Where the PI Token Sits Going Into Consensus
The market has not been kind. PI was trading at roughly $0.1687 as of April 23, which puts it down about 94% from its February 2025 peak of $2.99. That is a brutal chart by any standard. It also means the token is sitting at a price that almost certainly does not reflect the technical and institutional moves the project is making this month.
There is a cynical read here. A project showing up at a major conference with a beaten-down token can look like a marketing rescue mission. There is also a charitable read. If proof-of-personhood becomes the category Pi keeps insisting it is, the $0.1687 price is a value-on-paper problem, not a thesis problem. Consensus will tell us which read is closer to right.
Pi competes head to head with Worldcoin and Humanity Protocol in this lane, and that lane has attracted real venture capital as AI content floods every feed. The difference is distribution. Pi already has the verified users. The other two are still building toward that number. If Miami converts even a slice of institutional interest into actual integrations, the gap between price and progress narrows fast.
What Pi Has to Prove on the Convergence Stage
The bar is not awareness. Pi has plenty of that. The bar is credibility with the audience that has historically rolled its eyes at the project. Developers want to see an SDK and a clear identity attestation flow. Policy people want to see how Pi handles data minimization in jurisdictions with strict privacy regimes. Institutional allocators want to see whether the 18 million verified user number translates into integrations that other crypto projects actually use.

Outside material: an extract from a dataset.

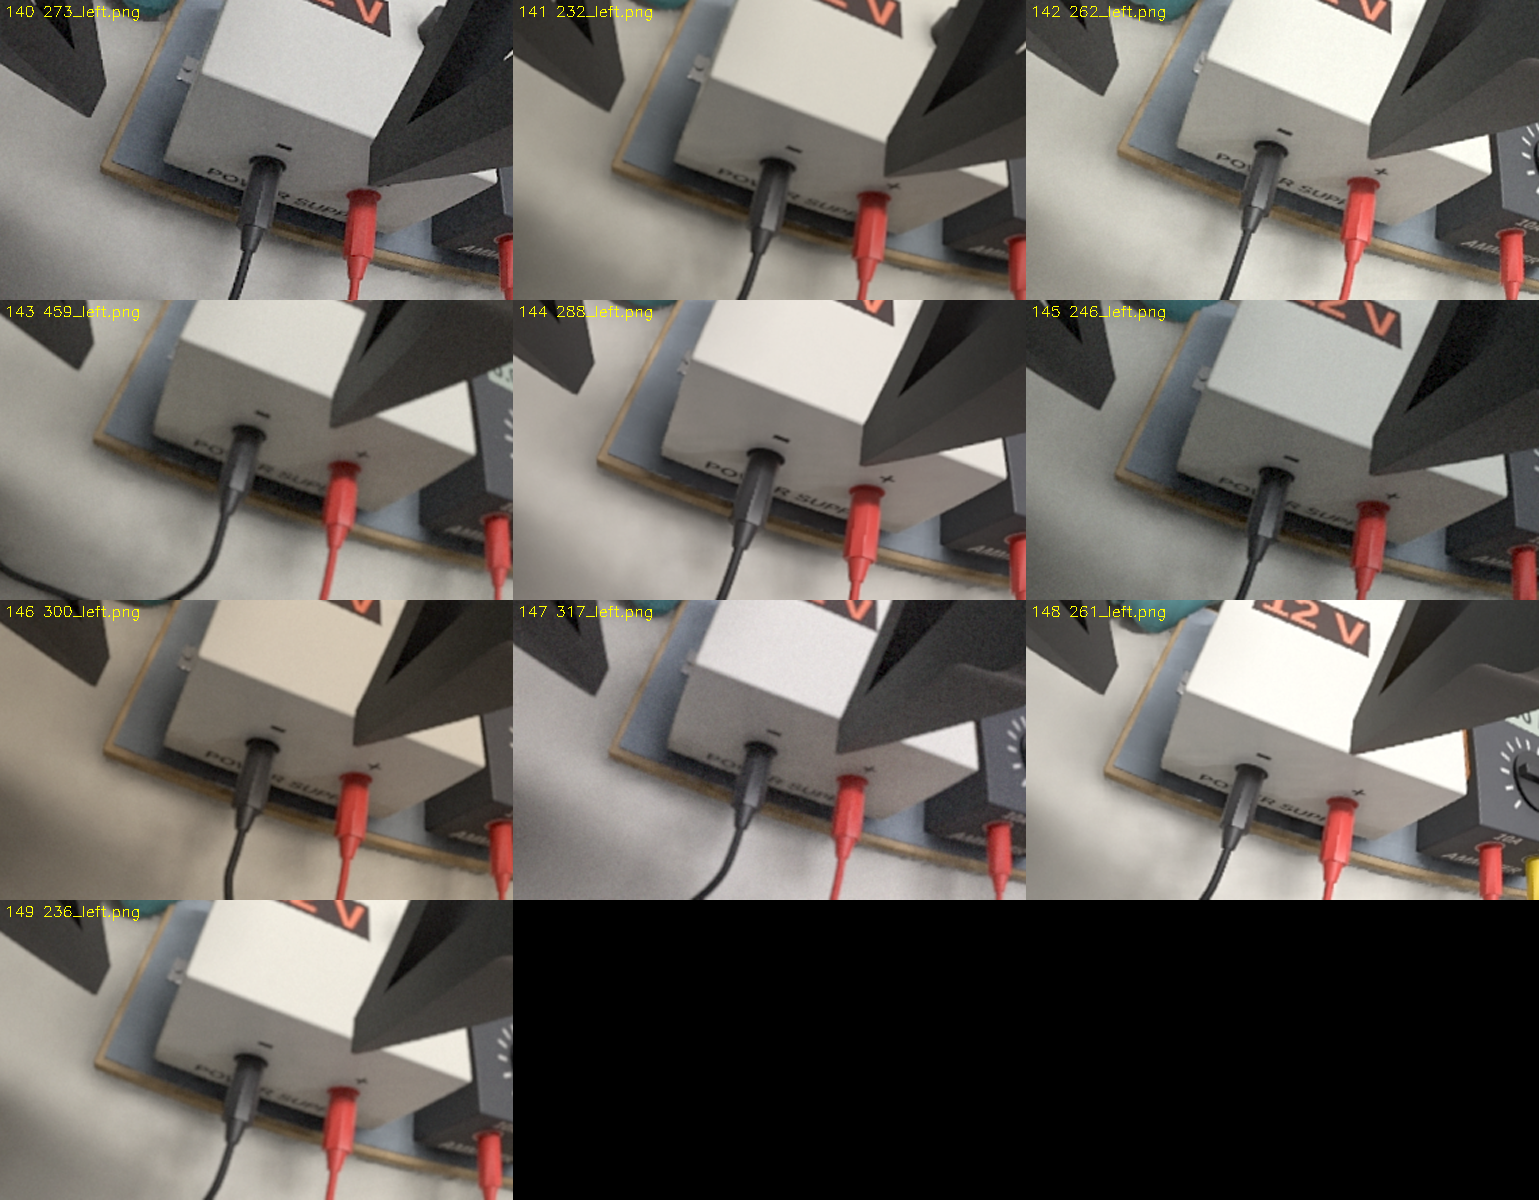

If Kokkalis and Fan land those points cleanly, Pi exits Consensus 2026 looking like the proof-of-personhood network with the largest live deployment, full stop. If they do not, the project goes home with a bigger spotlight on a chart that has been falling for over a year. Either outcome reshapes how the rest of 2026 plays out for Pi.
Frequently Asked Questions
When is Nicolas Kokkalis speaking at Consensus 2026?
Pi Network co-founder Nicolas Kokkalis speaks on May 7, 2026, the final day of Consensus 2026 in Miami. He joins the Convergence Stage panel titled "How to Prove You're Human in an AI World (Without Doxing Yourself)," which focuses on verifying real users online without forcing them to share private identity documents.
What is Pi Network's role at Consensus 2026?
Pi Network is an official sponsor of Consensus 2026, running May 5 to 7 in Miami. Both co-founders, Nicolas Kokkalis and Chengdiao Fan, deliver speaking slots. The conference is expected to draw over 20,000 attendees, giving Pi access to institutional, developer, and policy audiences in a single venue.
How many KYC-verified users does Pi Network have?
Pi Network reports more than 18 million KYC-verified participants on its network as of April 2026. The project has processed over 526 million verification tasks using a combination of human reviewers and AI-assisted fraud detection, and it argues this verified base is its core advantage in the proof-of-personhood category.
What is the PI token price right now?
The PI token was trading at approximately $0.1687 as of April 23, 2026. That price is roughly 94% below the all-time high of $2.99 reached in February 2025. The market has yet to price in recent technical milestones such as the Protocol 22 upgrade and the Protocol 23 smart contract release expected in May.